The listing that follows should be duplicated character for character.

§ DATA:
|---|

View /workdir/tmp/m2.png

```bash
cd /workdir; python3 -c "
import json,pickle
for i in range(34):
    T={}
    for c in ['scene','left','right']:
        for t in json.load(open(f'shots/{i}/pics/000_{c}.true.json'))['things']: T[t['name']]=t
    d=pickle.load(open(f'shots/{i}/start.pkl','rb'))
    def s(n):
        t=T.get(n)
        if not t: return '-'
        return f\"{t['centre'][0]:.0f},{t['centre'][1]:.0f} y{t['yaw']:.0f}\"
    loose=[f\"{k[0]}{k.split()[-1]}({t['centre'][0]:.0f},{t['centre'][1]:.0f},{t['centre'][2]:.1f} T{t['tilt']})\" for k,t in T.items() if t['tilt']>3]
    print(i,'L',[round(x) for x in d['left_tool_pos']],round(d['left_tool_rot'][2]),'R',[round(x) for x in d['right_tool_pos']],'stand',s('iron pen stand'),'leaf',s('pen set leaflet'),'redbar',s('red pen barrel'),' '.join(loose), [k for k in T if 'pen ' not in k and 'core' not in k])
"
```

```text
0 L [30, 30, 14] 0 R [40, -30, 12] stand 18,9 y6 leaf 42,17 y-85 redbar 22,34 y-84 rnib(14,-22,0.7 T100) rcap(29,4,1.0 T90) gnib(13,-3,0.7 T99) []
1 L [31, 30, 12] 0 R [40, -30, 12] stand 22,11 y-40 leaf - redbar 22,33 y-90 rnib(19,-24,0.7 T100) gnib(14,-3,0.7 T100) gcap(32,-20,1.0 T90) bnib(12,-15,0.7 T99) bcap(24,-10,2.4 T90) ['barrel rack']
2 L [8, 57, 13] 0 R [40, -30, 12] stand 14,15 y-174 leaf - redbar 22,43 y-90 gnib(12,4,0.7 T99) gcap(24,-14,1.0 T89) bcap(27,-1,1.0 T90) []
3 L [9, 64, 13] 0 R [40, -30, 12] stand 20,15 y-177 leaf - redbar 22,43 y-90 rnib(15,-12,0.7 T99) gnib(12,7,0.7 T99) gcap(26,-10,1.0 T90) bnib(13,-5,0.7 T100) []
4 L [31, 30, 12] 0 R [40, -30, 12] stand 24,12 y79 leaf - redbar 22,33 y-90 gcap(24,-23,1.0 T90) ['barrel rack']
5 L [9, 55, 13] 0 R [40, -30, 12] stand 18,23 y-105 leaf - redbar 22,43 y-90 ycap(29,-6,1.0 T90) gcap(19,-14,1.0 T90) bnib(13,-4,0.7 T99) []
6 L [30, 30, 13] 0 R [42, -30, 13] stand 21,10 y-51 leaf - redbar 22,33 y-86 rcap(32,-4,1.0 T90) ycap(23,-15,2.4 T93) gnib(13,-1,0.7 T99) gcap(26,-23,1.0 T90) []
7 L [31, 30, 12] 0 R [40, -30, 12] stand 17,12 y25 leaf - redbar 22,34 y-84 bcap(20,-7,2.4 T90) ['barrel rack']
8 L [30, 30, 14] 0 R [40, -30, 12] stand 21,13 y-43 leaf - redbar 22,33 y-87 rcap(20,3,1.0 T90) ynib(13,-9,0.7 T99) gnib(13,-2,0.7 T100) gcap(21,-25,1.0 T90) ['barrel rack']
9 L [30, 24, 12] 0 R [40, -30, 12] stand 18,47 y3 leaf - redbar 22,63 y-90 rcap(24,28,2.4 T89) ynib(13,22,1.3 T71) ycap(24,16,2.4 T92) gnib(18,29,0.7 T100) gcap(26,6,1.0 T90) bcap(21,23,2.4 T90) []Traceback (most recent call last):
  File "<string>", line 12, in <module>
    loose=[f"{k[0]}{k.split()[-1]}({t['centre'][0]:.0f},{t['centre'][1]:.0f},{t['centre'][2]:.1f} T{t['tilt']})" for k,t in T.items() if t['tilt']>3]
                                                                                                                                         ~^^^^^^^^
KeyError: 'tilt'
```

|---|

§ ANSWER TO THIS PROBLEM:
View /workdir/tmp/m2.png

```bash
cd /workdir; python3 -c "
import json,pickle
for i in range(34):
    T={}
    for c in ['scene','left','right']:
        for t in json.load(open(f'shots/{i}/pics/000_{c}.true.json'))['things']: T[t['name']]=t
    d=pickle.load(open(f'shots/{i}/start.pkl','rb'))
    def s(n):
        t=T.get(n)
        if not t: return '-'
        return f\"{t['centre'][0]:.0f},{t['centre'][1]:.0f} y{t['yaw']:.0f}\"
    loose=[f\"{k[0]}{k.split()[-1]}({t['centre'][0]:.0f},{t['centre'][1]:.0f},{t['centre'][2]:.1f} T{t['tilt']})\" for k,t in T.items() if t['tilt']>3]
    print(i,'L',[round(x) for x in d['left_tool_pos']],round(d['left_tool_rot'][2]),'R',[round(x) for x in d['right_tool_pos']],'stand',s('iron pen stand'),'leaf',s('pen set leaflet'),'redbar',s('red pen barrel'),' '.join(loose), [k for k in T if 'pen ' not in k and 'core' not in k])
"
```

```text
0 L [30, 30, 14] 0 R [40, -30, 12] stand 18,9 y6 leaf 42,17 y-85 redbar 22,34 y-84 rnib(14,-22,0.7 T100) rcap(29,4,1.0 T90) gnib(13,-3,0.7 T99) []
1 L [31, 30, 12] 0 R [40, -30, 12] stand 22,11 y-40 leaf - redbar 22,33 y-90 rnib(19,-24,0.7 T100) gnib(14,-3,0.7 T100) gcap(32,-20,1.0 T90) bnib(12,-15,0.7 T99) bcap(24,-10,2.4 T90) ['barrel rack']
2 L [8, 57, 13] 0 R [40, -30, 12] stand 14,15 y-174 leaf - redbar 22,43 y-90 gnib(12,4,0.7 T99) gcap(24,-14,1.0 T89) bcap(27,-1,1.0 T90) []
3 L [9, 64, 13] 0 R [40, -30, 12] stand 20,15 y-177 leaf - redbar 22,43 y-90 rnib(15,-12,0.7 T99) gnib(12,7,0.7 T99) gcap(26,-10,1.0 T90) bnib(13,-5,0.7 T100) []
4 L [31, 30, 12] 0 R [40, -30, 12] stand 24,12 y79 leaf - redbar 22,33 y-90 gcap(24,-23,1.0 T90) ['barrel rack']
5 L [9, 55, 13] 0 R [40, -30, 12] stand 18,23 y-105 leaf - redbar 22,43 y-90 ycap(29,-6,1.0 T90) gcap(19,-14,1.0 T90) bnib(13,-4,0.7 T99) []
6 L [30, 30, 13] 0 R [42, -30, 13] stand 21,10 y-51 leaf - redbar 22,33 y-86 rcap(32,-4,1.0 T90) ycap(23,-15,2.4 T93) gnib(13,-1,0.7 T99) gcap(26,-23,1.0 T90) []
7 L [31, 30, 12] 0 R [40, -30, 12] stand 17,12 y25 leaf - redbar 22,34 y-84 bcap(20,-7,2.4 T90) ['barrel rack']
8 L [30, 30, 14] 0 R [40, -30, 12] stand 21,13 y-43 leaf - redbar 22,33 y-87 rcap(20,3,1.0 T90) ynib(13,-9,0.7 T99) gnib(13,-2,0.7 T100) gcap(21,-25,1.0 T90) ['barrel rack']
9 L [30, 24, 12] 0 R [40, -30, 12] stand 18,47 y3 leaf - redbar 22,63 y-90 rcap(24,28,2.4 T89) ynib(13,22,1.3 T71) ycap(24,16,2.4 T92) gnib(18,29,0.7 T100) gcap(26,6,1.0 T90) bcap(21,23,2.4 T90) []Traceback (most recent call last):
  File "<string>", line 12, in <module>
    loose=[f"{k[0]}{k.split()[-1]}({t['centre'][0]:.0f},{t['centre'][1]:.0f},{t['centre'][2]:.1f} T{t['tilt']})" for k,t in T.items() if t['tilt']>3]
                                                                                                                                         ~^^^^^^^^
KeyError: 'tilt'
```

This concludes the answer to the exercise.